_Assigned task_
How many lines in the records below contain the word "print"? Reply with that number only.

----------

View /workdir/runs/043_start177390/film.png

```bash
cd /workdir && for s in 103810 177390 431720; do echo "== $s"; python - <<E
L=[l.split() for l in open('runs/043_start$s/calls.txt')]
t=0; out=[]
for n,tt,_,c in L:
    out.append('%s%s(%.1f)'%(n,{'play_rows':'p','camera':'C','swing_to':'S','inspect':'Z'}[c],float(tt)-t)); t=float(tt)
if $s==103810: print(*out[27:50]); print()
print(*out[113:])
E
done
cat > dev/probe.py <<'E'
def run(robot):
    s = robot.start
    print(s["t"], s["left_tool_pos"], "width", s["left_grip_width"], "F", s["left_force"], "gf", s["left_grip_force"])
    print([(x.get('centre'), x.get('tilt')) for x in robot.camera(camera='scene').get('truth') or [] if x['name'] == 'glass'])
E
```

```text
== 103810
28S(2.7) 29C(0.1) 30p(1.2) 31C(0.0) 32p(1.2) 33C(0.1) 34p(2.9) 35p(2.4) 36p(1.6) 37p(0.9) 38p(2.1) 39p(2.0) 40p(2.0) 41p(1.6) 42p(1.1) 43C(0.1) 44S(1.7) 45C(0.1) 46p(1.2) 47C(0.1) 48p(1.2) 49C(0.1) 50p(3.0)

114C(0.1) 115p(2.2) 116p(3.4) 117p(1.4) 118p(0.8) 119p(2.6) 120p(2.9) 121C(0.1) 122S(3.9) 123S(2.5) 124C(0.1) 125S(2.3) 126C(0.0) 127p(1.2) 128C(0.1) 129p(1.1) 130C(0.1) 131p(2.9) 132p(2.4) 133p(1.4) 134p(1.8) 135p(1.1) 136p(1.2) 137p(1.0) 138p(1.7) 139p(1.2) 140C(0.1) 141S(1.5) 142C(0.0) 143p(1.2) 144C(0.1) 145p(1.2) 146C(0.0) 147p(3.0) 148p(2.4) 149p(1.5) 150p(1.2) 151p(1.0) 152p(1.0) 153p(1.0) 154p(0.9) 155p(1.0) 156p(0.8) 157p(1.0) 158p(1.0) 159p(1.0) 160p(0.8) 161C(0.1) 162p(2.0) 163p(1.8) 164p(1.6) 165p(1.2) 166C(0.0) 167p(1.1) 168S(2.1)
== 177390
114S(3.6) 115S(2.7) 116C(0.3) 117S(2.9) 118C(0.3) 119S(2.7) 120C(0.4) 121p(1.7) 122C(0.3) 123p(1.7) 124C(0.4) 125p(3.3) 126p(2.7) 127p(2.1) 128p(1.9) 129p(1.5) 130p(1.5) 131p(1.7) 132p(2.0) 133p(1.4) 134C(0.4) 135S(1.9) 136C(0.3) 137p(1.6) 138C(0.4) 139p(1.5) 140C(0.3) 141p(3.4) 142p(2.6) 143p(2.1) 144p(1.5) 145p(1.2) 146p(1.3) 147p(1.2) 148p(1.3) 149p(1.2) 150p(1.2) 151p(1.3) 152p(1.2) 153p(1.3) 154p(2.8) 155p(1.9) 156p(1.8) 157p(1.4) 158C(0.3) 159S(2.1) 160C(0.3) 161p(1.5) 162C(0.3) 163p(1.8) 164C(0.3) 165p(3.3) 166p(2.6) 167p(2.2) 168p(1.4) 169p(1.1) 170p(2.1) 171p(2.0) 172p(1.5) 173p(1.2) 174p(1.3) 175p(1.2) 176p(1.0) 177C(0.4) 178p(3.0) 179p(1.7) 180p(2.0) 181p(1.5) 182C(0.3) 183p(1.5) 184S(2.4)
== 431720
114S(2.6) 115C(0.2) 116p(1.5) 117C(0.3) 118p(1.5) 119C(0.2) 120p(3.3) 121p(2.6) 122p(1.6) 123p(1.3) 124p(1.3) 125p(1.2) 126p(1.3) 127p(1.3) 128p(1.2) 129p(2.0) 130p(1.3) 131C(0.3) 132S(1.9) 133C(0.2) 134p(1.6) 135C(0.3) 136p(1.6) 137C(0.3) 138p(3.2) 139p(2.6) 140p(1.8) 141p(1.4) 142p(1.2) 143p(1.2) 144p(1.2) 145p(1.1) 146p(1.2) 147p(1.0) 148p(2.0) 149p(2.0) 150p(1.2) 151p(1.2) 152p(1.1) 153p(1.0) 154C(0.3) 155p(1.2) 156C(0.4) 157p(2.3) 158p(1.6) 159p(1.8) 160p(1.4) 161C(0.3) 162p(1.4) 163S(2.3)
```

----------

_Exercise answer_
4